Pemerintah juga gamang. Misalnya, honor personel KPK dan hakim tipikor yang sempat lama tertunda. Bagaimana mungkin menyetujui lembaganya, sedangkan tersendat pada pembiayaannya. Namun, bila untuk proyek pengadaan, anggaran begitu mudah turun dan pada umumnya pasti berakhir dengan korupsi. Selalu saja ada kebocoran dana.
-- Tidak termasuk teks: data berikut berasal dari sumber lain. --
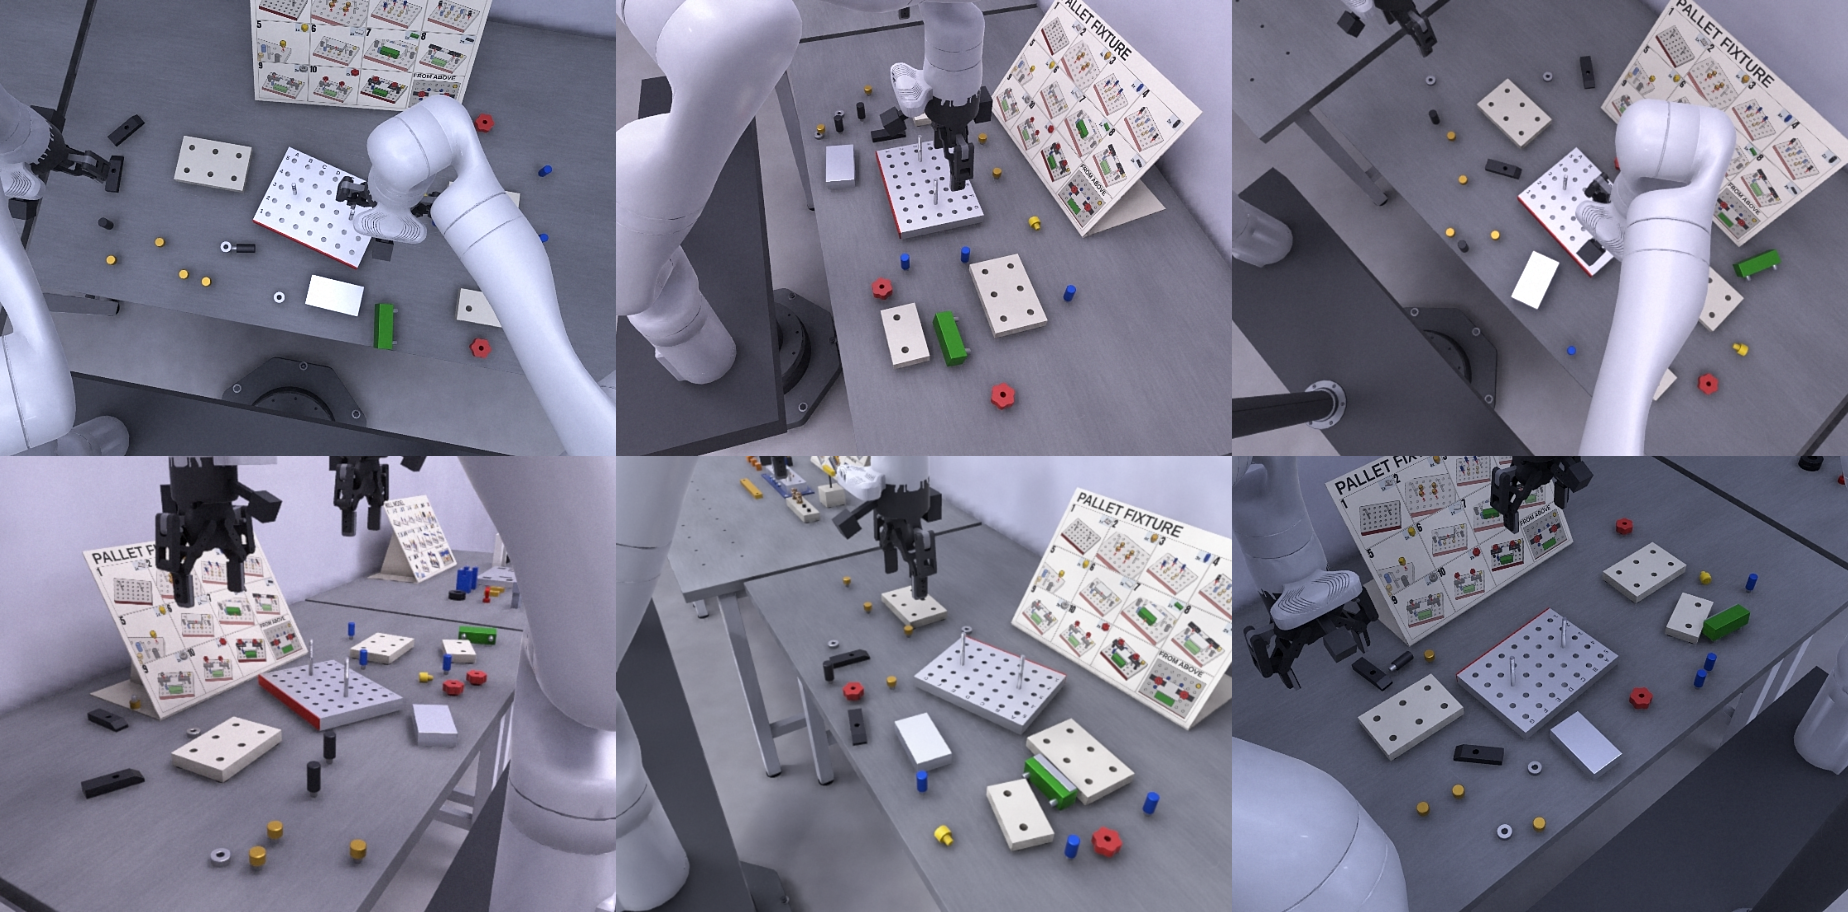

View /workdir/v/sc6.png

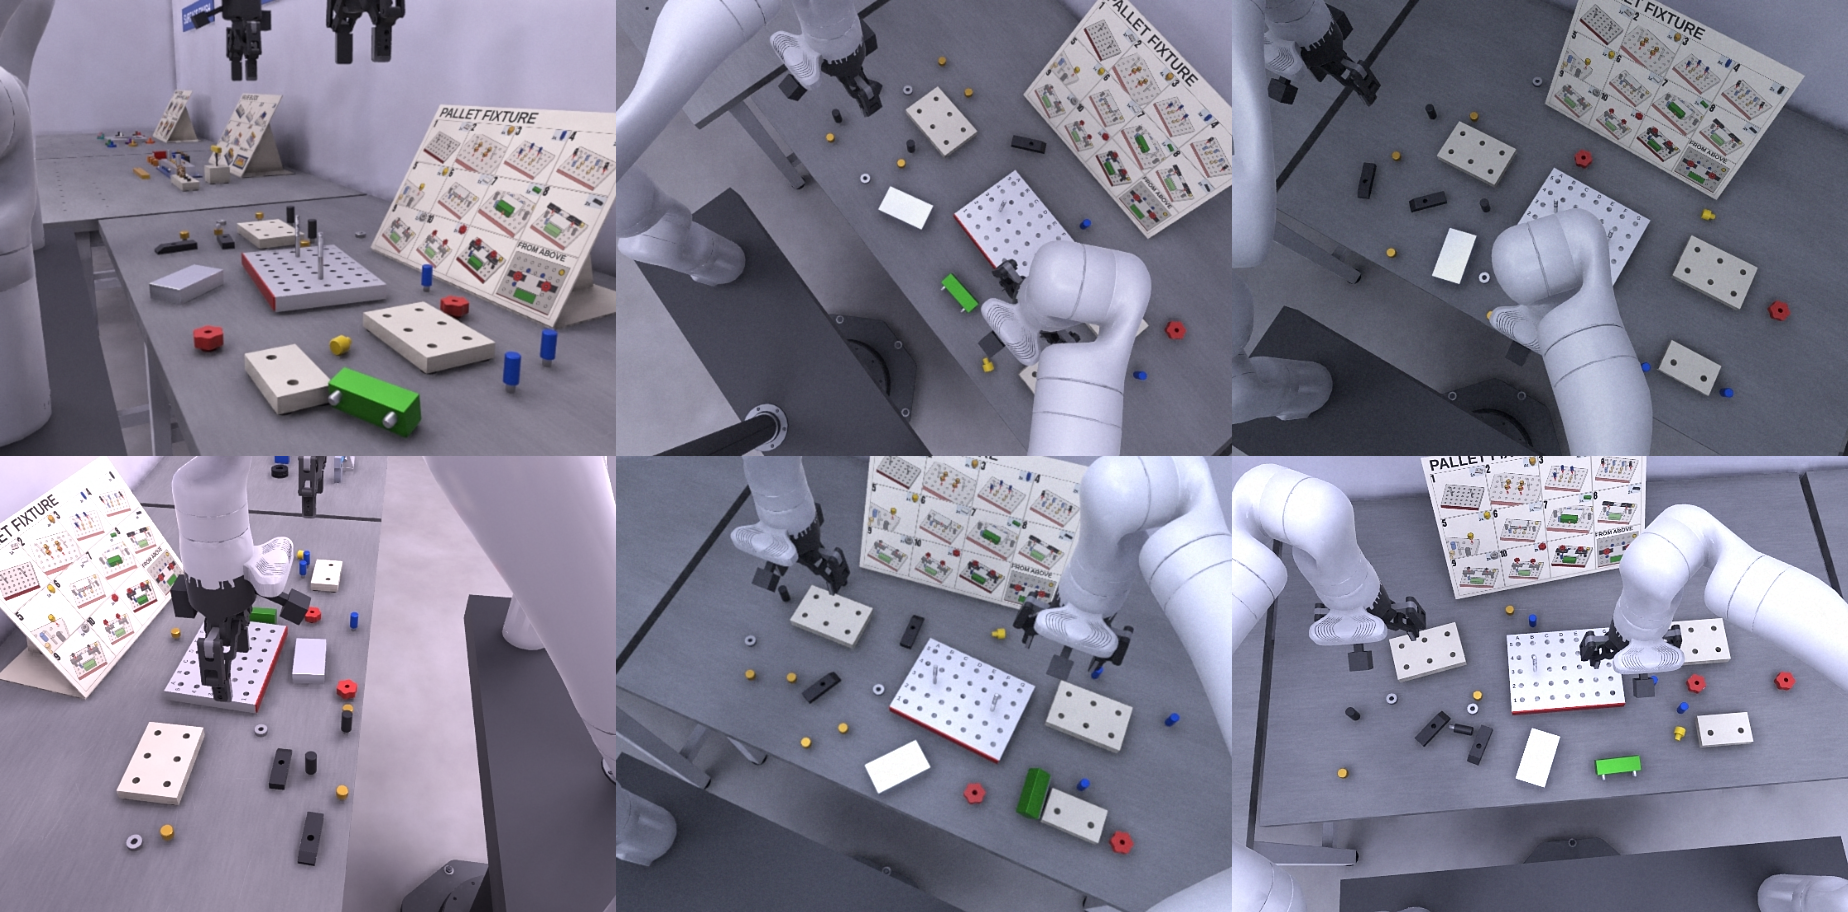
Terakhir bahkan BPKP akan menarik personelnya sebanyak 58 orang yang selama ini ditempatkan di KPK. Kebijakan seperti ini semakin menimbulkan kecurigaan bahwa pemerintah tidak serius dalam pemberantasan korupsi.
Agenda Percepatan Pemberantasan Korupsi yang dicanangkan SBY ternyata juga tidak diikuti dengan upaya mempercepat pengesahan RUU Pengadilan Tipikor. Sungguh sangat disayangkan bila pada akhirnya Pengadilan Tipikor tidak dapat diselamatkan, padahal pengadilan ini dibentuk untuk mengikis citra buruk pengadilan dan aparat penegak hukum di Indonesia terutama berkaitan dengan penanganan korupsi. KPK dan Pengadilan Tipikor telah mendapat simpati masyarakat Indonesia dan menumbuhkan kembali kepercayaan terhadap peradilan di Indonesia. Apa pun wacana yang muncul, bila Pengadilan Tipikor bubar dengan sendirinya, peran KPK juga mandul, sangat sulit dipercaya pengadilan umum mau bersinergi dengan KPK.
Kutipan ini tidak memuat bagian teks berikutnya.